Bingo, le suspens monte. Dans la communauté des followers et au-delà, tout le monde se demande si le sommet a été coché, les théories se montent et se démontent. Même de grands médias tels que le Figaro ou l’Equipe se prennent au jeu et publient sur le sujet. Plus malin encore, la fin du post de Dumas lui-même « En attendant méfiez-vous de ce que vous voyez sur les réseaux » ne fait qu’attiser les spéculations. Bien vu.

inoxtag filtre l’information
d’une main de maître

Tout cela n’est que l’écume d’une mise en scène ultra huilée. Puisque cette année encore, des centaines de prétendants au sommet de l’Everest y sont parvenus en même temps, puisque cette ascension n’a plus rien de spectaculaire dans le milieu de la montagne (à part dans ses dérives) et puisque qu’elle se banalise même aux yeux du grand public, le jeune Inès Benazzouz, de son vrai nom, filtre l’information d’une main de maître pour garder le secret de la réussite ou de l’échec. N’est-ce pas le ressort le plus simple et le plus efficace de n’importe quel spectacle ? De n’importe quel film ? 
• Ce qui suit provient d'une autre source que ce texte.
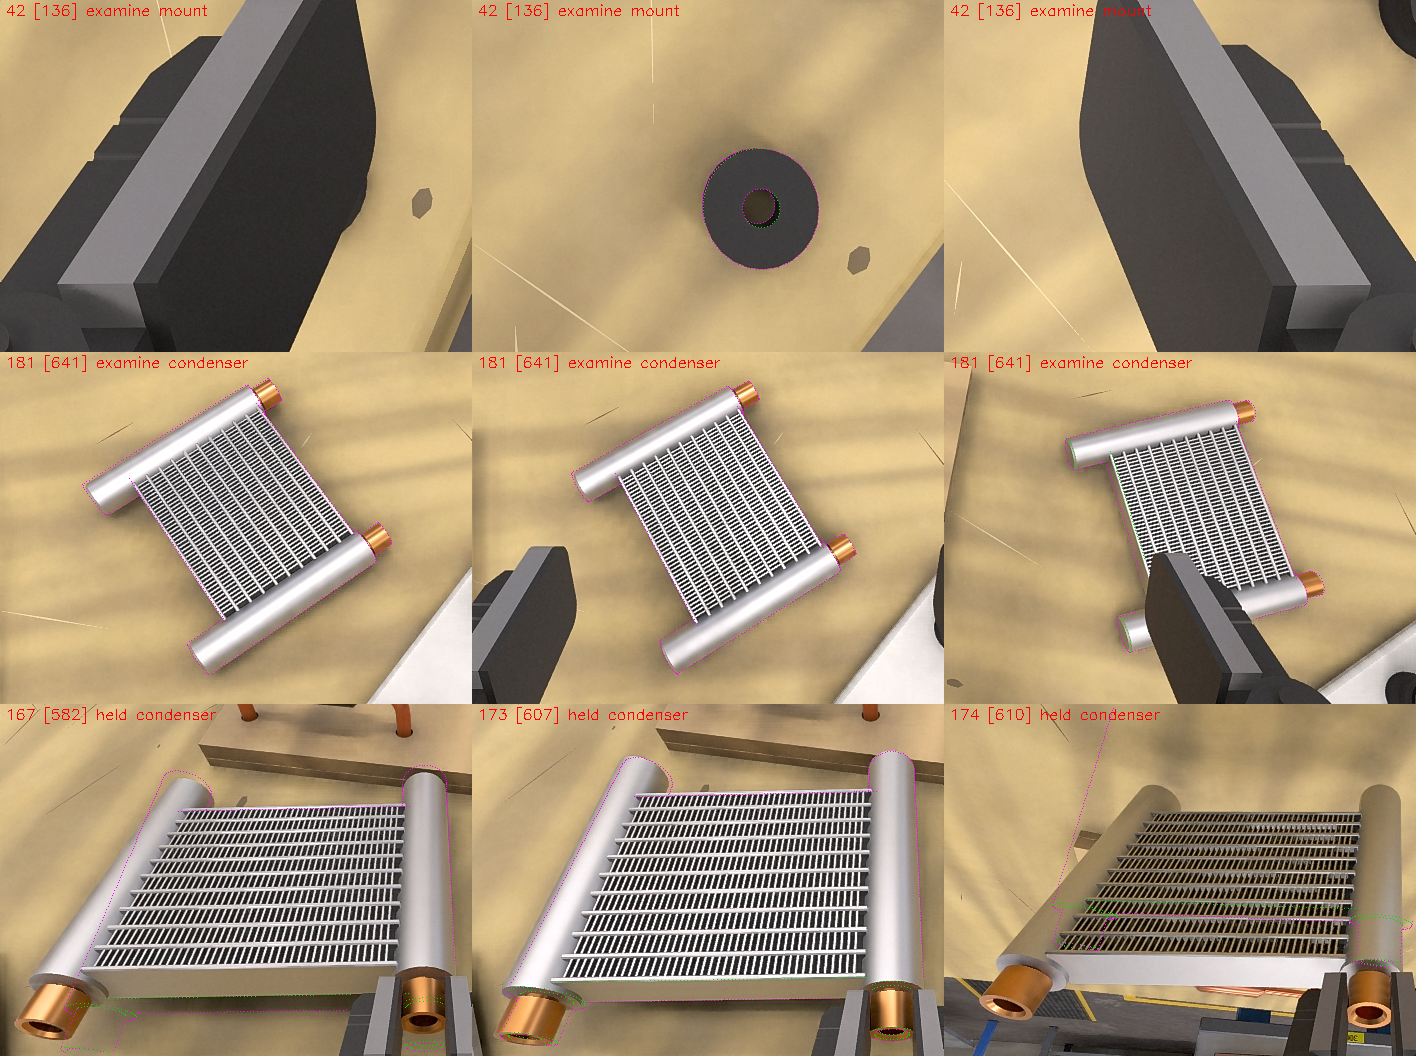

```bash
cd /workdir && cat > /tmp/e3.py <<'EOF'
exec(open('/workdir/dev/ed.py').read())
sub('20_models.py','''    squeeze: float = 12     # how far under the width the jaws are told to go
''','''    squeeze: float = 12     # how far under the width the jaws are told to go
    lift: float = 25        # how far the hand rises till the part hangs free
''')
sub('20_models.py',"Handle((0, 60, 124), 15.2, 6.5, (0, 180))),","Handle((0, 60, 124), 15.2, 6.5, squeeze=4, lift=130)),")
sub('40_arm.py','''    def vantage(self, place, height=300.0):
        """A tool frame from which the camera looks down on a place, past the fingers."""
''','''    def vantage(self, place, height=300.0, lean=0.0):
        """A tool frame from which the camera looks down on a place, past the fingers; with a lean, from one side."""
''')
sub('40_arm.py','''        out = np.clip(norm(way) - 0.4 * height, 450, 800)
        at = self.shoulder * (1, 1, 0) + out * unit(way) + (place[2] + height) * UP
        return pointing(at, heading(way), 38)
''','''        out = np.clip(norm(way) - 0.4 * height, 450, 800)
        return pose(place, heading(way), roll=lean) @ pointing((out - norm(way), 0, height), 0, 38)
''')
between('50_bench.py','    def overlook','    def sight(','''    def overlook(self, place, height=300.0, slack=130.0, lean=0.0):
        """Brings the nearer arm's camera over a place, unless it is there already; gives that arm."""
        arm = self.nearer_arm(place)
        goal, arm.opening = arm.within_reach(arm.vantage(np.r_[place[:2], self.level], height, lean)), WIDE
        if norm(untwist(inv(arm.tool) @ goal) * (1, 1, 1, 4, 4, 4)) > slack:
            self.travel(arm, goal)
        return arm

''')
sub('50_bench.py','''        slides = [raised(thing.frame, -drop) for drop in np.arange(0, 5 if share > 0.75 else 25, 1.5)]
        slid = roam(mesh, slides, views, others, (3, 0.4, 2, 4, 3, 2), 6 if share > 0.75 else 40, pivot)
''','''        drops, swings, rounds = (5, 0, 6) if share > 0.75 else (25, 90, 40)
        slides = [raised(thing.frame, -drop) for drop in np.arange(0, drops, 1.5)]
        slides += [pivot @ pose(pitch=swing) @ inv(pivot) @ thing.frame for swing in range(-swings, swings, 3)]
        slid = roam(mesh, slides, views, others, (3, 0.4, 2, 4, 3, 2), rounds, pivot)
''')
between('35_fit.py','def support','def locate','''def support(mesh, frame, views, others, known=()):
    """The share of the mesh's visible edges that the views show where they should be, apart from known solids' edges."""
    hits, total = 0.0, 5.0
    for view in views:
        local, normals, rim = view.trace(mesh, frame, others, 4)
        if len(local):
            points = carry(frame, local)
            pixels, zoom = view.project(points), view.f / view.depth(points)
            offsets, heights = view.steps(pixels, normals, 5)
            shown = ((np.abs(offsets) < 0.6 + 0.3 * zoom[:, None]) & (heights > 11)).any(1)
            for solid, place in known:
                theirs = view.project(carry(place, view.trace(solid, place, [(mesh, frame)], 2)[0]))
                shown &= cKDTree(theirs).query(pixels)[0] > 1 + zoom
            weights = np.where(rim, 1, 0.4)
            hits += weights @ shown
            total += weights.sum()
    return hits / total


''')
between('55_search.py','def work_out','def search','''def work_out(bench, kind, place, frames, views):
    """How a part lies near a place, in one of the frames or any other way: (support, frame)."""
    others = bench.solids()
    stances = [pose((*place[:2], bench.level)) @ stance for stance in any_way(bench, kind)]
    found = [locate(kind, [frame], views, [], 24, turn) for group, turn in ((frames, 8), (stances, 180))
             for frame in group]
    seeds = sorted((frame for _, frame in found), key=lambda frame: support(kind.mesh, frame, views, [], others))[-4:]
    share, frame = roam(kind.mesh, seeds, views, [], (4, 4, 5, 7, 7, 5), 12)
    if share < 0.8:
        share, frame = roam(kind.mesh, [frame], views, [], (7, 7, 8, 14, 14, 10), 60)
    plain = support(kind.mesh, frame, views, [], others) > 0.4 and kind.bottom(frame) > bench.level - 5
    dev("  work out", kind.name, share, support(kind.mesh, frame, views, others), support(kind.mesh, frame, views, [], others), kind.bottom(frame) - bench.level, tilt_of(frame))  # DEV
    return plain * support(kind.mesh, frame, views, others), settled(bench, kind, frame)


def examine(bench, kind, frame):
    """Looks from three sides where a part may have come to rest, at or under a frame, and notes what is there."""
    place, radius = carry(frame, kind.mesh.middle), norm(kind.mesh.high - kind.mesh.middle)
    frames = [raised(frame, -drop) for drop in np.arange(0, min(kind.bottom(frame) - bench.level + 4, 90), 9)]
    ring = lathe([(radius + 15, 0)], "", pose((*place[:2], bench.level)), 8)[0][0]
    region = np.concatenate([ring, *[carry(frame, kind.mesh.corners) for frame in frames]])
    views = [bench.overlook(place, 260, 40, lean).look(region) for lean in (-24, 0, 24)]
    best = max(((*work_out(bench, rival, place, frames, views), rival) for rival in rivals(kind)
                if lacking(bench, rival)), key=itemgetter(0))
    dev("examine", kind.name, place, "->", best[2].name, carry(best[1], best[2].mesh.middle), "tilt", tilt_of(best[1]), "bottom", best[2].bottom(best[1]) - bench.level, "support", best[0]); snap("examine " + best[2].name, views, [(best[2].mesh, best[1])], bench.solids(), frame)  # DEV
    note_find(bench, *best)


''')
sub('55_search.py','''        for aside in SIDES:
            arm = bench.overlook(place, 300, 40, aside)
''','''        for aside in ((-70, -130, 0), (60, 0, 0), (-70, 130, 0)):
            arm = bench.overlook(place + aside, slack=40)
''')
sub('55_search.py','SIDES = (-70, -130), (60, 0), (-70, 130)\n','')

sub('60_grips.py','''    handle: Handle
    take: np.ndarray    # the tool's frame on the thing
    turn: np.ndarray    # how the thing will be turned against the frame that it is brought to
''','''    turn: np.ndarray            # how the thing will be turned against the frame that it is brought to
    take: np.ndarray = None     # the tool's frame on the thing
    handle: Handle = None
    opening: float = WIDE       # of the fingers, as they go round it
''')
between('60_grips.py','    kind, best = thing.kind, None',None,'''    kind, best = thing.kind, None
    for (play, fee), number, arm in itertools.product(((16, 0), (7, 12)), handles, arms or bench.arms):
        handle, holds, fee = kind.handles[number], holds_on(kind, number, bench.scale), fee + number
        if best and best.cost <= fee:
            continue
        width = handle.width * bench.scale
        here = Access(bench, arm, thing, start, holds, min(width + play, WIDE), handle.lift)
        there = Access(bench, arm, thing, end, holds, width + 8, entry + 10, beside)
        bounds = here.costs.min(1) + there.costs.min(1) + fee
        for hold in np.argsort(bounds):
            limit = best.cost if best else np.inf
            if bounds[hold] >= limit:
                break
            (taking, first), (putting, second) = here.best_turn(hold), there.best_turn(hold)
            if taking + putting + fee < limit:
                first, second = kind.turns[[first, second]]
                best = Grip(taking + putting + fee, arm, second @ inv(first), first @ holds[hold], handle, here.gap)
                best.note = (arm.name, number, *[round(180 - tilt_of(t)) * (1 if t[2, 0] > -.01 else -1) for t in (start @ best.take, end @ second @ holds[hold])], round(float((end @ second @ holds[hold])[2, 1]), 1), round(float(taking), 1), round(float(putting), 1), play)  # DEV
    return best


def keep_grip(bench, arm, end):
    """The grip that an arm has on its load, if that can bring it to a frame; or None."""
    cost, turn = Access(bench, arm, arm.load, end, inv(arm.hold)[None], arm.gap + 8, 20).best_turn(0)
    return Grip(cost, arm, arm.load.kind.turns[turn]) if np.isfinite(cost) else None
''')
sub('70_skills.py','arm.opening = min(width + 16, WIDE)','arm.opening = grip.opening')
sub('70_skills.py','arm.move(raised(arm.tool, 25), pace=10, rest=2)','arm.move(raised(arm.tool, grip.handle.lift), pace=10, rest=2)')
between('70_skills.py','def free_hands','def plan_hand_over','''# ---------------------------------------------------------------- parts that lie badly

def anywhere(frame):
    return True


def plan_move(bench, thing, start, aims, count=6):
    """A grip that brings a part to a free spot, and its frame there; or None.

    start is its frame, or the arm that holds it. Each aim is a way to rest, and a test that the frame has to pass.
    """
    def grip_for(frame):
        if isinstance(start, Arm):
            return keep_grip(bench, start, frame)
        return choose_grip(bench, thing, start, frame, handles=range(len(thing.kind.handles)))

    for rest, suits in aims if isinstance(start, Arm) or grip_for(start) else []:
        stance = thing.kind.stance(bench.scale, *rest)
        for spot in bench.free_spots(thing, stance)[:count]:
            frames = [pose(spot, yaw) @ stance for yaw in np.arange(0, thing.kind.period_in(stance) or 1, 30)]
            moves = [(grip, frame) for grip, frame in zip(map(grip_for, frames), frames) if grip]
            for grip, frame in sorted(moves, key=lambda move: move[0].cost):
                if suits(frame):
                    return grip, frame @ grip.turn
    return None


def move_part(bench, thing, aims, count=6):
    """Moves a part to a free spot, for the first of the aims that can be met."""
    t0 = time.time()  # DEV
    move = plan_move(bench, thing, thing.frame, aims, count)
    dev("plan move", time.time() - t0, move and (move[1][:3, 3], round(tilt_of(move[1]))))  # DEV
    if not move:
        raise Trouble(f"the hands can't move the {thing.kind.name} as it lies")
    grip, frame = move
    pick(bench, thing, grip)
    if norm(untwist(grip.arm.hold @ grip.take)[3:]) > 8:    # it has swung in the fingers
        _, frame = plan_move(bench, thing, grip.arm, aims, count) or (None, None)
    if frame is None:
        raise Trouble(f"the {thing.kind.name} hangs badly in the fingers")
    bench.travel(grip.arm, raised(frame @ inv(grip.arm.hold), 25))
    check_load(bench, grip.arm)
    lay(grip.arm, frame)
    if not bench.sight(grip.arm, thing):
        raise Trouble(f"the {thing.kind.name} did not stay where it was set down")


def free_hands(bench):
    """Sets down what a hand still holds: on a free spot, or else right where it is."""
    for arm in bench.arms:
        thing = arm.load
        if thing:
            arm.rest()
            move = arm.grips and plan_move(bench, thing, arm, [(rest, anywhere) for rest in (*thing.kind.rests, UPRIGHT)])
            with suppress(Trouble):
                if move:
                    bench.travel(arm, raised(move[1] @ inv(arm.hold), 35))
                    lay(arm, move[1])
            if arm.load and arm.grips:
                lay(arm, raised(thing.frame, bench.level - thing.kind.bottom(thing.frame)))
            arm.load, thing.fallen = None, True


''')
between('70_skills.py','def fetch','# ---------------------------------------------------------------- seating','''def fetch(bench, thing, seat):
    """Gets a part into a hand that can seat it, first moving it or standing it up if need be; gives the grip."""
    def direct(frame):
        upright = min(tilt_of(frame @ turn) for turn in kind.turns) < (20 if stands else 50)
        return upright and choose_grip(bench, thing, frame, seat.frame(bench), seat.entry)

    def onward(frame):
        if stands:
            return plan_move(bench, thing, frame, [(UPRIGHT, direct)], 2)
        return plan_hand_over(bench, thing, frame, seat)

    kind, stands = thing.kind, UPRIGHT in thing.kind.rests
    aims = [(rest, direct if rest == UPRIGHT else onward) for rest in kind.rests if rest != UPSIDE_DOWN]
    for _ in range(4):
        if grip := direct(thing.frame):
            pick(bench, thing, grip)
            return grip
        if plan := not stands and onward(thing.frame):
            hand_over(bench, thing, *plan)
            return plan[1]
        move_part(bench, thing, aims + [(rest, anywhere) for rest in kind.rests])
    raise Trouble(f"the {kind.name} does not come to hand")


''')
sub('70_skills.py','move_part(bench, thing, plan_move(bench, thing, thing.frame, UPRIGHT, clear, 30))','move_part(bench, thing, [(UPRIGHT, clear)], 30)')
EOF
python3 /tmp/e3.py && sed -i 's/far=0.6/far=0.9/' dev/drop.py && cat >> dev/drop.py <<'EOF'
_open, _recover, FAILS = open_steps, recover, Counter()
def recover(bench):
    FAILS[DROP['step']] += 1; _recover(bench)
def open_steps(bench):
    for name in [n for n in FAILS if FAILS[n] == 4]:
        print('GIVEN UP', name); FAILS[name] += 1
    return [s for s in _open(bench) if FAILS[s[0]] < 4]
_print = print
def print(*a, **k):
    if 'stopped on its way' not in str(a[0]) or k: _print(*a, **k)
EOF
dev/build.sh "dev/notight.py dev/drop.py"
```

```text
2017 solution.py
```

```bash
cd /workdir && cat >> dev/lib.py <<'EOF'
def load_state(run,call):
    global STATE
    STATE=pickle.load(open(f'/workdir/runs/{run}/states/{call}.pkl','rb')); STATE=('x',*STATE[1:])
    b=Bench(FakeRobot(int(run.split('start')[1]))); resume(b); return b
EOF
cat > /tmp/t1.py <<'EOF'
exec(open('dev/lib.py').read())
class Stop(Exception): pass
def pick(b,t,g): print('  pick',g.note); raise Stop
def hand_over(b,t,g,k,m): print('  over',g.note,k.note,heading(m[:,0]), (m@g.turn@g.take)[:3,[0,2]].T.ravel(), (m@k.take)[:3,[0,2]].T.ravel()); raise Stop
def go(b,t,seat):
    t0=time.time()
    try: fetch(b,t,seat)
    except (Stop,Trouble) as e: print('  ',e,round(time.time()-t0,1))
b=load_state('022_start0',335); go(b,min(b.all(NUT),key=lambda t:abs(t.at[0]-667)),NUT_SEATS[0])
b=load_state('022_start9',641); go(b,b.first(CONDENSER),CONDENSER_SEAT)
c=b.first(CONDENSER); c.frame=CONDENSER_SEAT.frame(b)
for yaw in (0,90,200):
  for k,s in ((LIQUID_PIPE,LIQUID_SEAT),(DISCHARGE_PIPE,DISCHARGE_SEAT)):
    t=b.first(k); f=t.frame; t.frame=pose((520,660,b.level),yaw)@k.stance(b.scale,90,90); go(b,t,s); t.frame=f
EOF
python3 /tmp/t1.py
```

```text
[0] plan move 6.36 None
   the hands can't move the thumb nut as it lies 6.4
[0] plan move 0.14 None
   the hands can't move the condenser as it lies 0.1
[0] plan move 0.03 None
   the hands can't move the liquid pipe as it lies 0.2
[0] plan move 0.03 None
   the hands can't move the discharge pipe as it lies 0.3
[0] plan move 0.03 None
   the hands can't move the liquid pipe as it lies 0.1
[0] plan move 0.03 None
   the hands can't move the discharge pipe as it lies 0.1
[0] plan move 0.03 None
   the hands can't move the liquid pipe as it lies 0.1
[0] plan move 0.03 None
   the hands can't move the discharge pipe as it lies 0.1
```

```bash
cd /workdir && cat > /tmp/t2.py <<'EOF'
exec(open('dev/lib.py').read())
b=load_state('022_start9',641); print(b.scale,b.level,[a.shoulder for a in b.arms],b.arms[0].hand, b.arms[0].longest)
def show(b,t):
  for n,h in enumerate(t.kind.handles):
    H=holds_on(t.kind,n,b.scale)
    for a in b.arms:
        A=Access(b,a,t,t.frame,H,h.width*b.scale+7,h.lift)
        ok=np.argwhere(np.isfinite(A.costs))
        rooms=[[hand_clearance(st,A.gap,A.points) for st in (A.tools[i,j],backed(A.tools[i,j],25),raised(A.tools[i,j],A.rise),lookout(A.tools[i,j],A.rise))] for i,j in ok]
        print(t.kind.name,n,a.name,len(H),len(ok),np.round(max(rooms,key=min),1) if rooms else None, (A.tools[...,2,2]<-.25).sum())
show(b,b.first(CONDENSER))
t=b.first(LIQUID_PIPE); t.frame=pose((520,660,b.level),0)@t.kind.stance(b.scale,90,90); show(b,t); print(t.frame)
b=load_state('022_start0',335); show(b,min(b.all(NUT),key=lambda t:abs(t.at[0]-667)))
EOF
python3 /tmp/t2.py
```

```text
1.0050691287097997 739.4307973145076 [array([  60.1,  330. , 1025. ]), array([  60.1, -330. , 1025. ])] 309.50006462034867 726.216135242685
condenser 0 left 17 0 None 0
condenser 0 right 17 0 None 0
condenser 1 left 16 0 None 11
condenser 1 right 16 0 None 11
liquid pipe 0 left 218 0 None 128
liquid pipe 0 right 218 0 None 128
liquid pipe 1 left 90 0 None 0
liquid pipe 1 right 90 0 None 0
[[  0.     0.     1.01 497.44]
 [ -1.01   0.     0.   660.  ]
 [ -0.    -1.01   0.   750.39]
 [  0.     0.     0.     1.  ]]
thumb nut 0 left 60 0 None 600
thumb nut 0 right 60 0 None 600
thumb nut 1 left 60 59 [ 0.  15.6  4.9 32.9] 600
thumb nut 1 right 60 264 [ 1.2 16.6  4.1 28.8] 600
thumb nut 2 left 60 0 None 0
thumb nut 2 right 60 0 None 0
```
Car c’est bien de ça qu’il s’agit : la production d’un film relatant son ascension est annoncé pour septembre. Mieux vaut donc garder le suspens pour contenter les spectateurs. Et tant pis si son agence de voyage a annoncé sur les réseaux pendant quelques heures que « tout le monde était parvenu au sommet » avant de retirer son post : erreur ou teasing volontaire, la mèche était allumée. 

il prend ses distances 
avec la coutume essentielle des alpinistes

Il est certain qu’Inoxtag a eu le courage de prendre le temps de se former à l’alpinisme, se mettant bien en phase avec la pratique. Mais en ne jouant pas le jeu de l’annonce du sommet, il prend ses distances avec la coutume essentielle des alpinistes, information structurante de l’activité. C’est grave ? Bien sûr que non. C’est simplement révélateur d’un Everest devenu scène de théâtre, une sorte d’extension du domaine du spectacle.

Mais cette fois, devant leur écran, les spectateurs n’attendront pas de voir le récit d’une expédition dont l’issue est déjà connue pour en comprendre le fonctionnement, les choix des alpinistes, la beauté des paysages. Non, dans le cadre des ascensions de l’Everest sur voie normale, tout ça est déjà vu et revu. Il faut donc que le spectateur attende la fin du film avec impatience. Alors Inoxtag garde la carte secrète du « happy ending » ou de l’échec, dont on n’a aucun doute qu’il saura le valoriser le cas échéant. 

Quand on sait qu’un succès au box-office français représente 2 à 3 millions de spectateurs et qu’Inoxtag compte jusqu’à 12 millions de vues pour ses vidéos, nul doute que son silence est d’or.